Direct naar artikelinhoud

De hoofdschuldige: het ontoereikende openbaar vervoer

Het fileleed blijkt nog steeds niet groot genoeg om de Belg uit zijn auto te krijgen. De auto is zelfs nog populairder geworden, vooral om uit werken te gaan. Dat blijkt uit De Grote Mobiliteitsenquête van Touring en Febiac.

Het snelste vervoersmiddel? Dat moet u niet zoeken aan een of ander perron, maar gewoon in de garage. Daarvan zijn meer Belgen dan tien jaar geleden overtuigd. Na een rondvraag van mobiliteitsorganisaties eind vorig jaar bij 1.000 weggebruikers gaf 52 procent aan dat de auto voor hen de snelste manier is om zich van en naar het werk te begeven. In 2002, toen Touring en Febiac naar dezelfde ervaringen peilden, bleek dat slechts 31 procent.

Een opmerkelijke stijging, zeker als je weet dat in die dikke tien jaar de ellende op de weg niet bepaald kleiner is geworden. Touring Mobilis doopte 2013 nog tot recordjaar wat filelengtes betreft. En de fileduur moet daar niet veel voor onderdoen.

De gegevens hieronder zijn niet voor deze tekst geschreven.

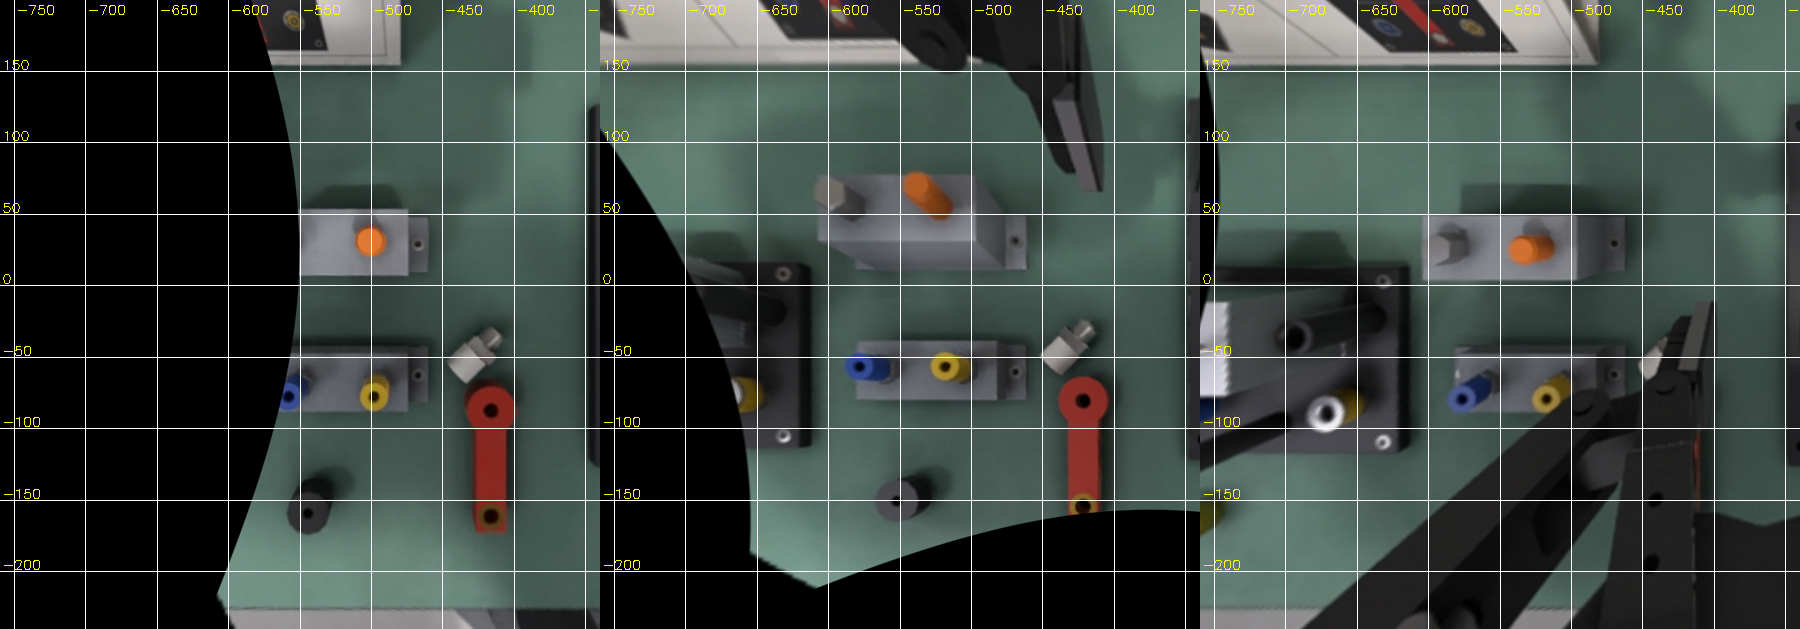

Waarom blijven Belgen dan toch koppig achter het stuur schuiven, en meer en langer rijden? Erg vinden we dat blijkbaar niet. De tevredenheidsscore stijgt zelfs lichtjes: van 6,8 tot 7 op 10. Zijn we na tien jaar geduldiger geworden misschien? "Dat speelt mee," meent Danny Smagghe (Touring), "maar ik denk vooral fatalistischer. Voor de meesten zijn er gewoon nog steeds geen goede alternatieven. Ze nemen de auto uit noodzaak." Uit de mobiliteitsenquête wordt openbaar vervoer door meer mensen als inëfficiënt en ontoereikend beschouwd. Preciezer: door 35 procent vandaag versus 22 procent in 2002.

Controle en comfort

Doodgraag willen de weggebruikers dat niet veranderen. Het geld dat geïnd wordt via autobelasting zien ze liever geïnvesteerd worden in het wegennet (59 procent) dan in trein, tram of bus (53 procent).

Verkeersexpert Willy Miermans (UHasselt) kan die redenering volgen. "De auto past gewoon beter bij onze complexe dagindeling. We leggen vooral korte afstanden af, en daarvoor is de wagen het makkelijkst, het flexibelst. Dat we door de jaren heen wat langer over die afstanden zijn gaan doen, nemen we erbij. Dat went ook."

Johan Demol, Miermans' collega aan de Universiteit Gent, benadrukt dat de files en wachttijden niet alleen de automobilisten, maar ook het openbaar vervoer aantasten. "Er zijn lang niet overal speciale rijvakken voor bussen en trams", zegt hij. Tel daar het gebrek aan pendelparkings in de rand bij en het feit dat je veel centra probleemloos in kunt rijden, en de keuze is voor veel mensen die de stad in moeten snel gemaakt. "Je moet een behoefte creëren om voor verandering te zorgen."

Aan de Universiteit Hasselt wijzen ze ook op het feit dat openbaar vervoer vandaag mogelijk minder goed gepercipieerd wordt dan tien jaar geleden. Het aanbod en de stiptheid worden meer op de korrel genomen, en dus door velen als onbetrouwbaar gezien, vermoedt verkeerspsycholoog Kris Brys.

Daarbij veroorzaken plotse vertragingen bij het openbaar vervoer meer ontevredenheid. "In de auto heb je een veel groter gevoel van controle en comfort", vult Demol aan. Ook de communicatie is er veel beter geworden. De gps-systemen vandaag geven je én meer info over de verkeerssituatie én alternatieven. "We zijn meer sluipwegen gaan ontdekken. Je hebt daardoor het gevoel dat je in beweging bent, vrijheid hebt. Al is het maar de vraag of het ook sneller gaat."

Kilometerheffing

Touring wijst zelf nog op de manieren die de Belgen aanhalen om de stadsmobiliteit te verbeteren. "Ze vragen vooral om positieve alternatieven, zoals thuiswerk en transitparkings, in plaats van auto-afradende maatregelen, zoals duurdere parkings en geknip in wegen, waarop de overheid de laatste tien jaar op heeft ingezet", zegt Smagghe.

Zowat een kwart is ook gewonnen voor een kilometerheffing, ter vervanging van de huidige verkeersbelasting.